Gute Ideen und engagierte, innovative Projekte zur Gesundheitsversorgung gibt es in Sachsen reichlich: Allein in den vergangenen zehn Jahren wurden über 70 von ihnen von der öffentlichen Hand gefördert. Bisher haben die Projekte jedoch individuell – beispielsweise in Bezug auf eine bestimmte Krankheit oder einen speziellen Bereich – untersucht, wie sich die Patientenversorgung durch sektorübergreifende und telemedizinische Projekte verbessern lässt. In dem vom Bundesministerium für Bildung und Forschung (BMBF) geförderten Digitalen Fortschrittshub MiHUBx (Medical Informatics Hub in Saxony) läuft nun der Aufbau einer unterstützenden Infrastruktur, die zukünftig die Akteure des Gesundheitswesens besser vernetzen will.

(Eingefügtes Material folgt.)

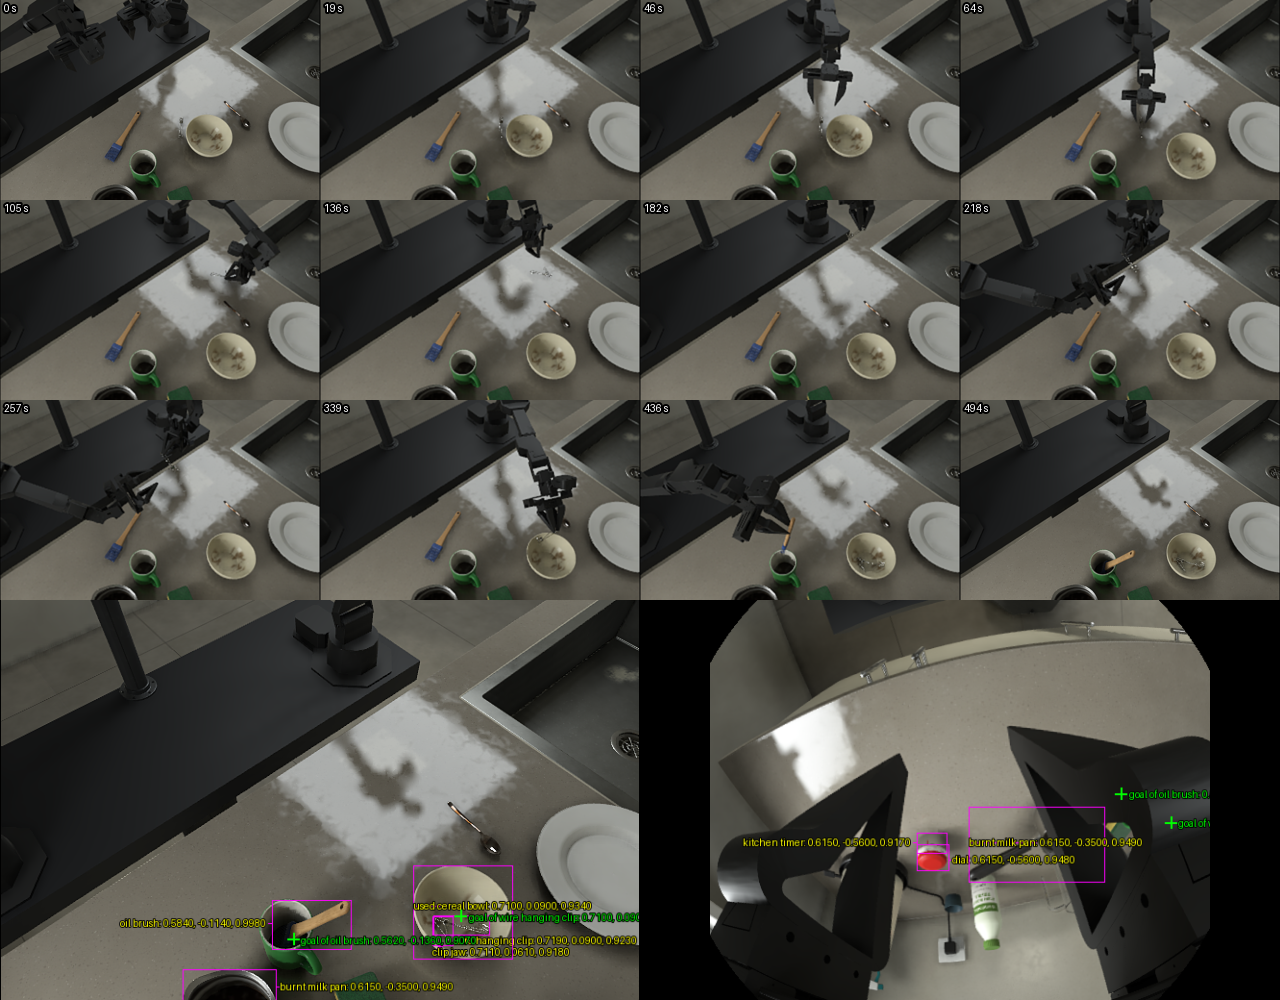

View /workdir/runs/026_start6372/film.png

Kommunikation ist der Schlüssel

Prof. Dr. Martin Sedlmayr

Prof. Dr. Martin Sedlmayr ist Direktor des Zentrums für Medizinische Informatik der Hochschulmedizin Dresden. Er koordiniert den FortschrittsHUB MiHUBx.

TU Dresden

„Möglichkeiten von morgen ergeben sich aus der Diskussion der Erfahrungen von heute. Wir wollen einen digitalen Raum schaffen, der wachstumsfähig ist und es allen Beteiligten ermöglicht, zielgerichtet miteinander zu kommunizieren“, fasst Verbundkoordinator Prof. Dr. Martin Sedlmayr von der Medizinischen Fakultät der Technischen Universität Dresden zusammen. „Leider wird die Kommunikation – der Datenaustausch – häufig durch technische Hürden und Regularien erschwert. Unser Hub erleichtert diese Kommunikation, in dem er Daten strukturierter, kontinuierlicher und umfassender als bisher zur Verfügung stellt.“

Als ein virtuelles „Ökosystem“ bezeichnet Sedlmayr das MiHUBx-Projekt, um den nachhaltigen Ansatz des Projekts zu skizzieren: „Wir müssen das Rad nicht völlig neu erfinden, sondern Erkenntnisse zu einer flexiblen Infrastruktur zusammenführen und für alle Beteiligten datenschutzkonform nutzbar machen“. Die Beteiligten – das sind beispielsweise Patientinnen und Patienten, die von modernen und passgenauen Therapien profitieren können, Forschende, die insbesondere bei komplexen Krankheitsbildern schneller die notwendigen Daten für ihre Studien gewinnen können und Ärztinnen und Ärzte, die mithilfe neuer Erkenntnisse beispielsweise eine fundierte Entscheidungshilfe bei komplexen therapeutischen Fragestellungen angeboten bekommen.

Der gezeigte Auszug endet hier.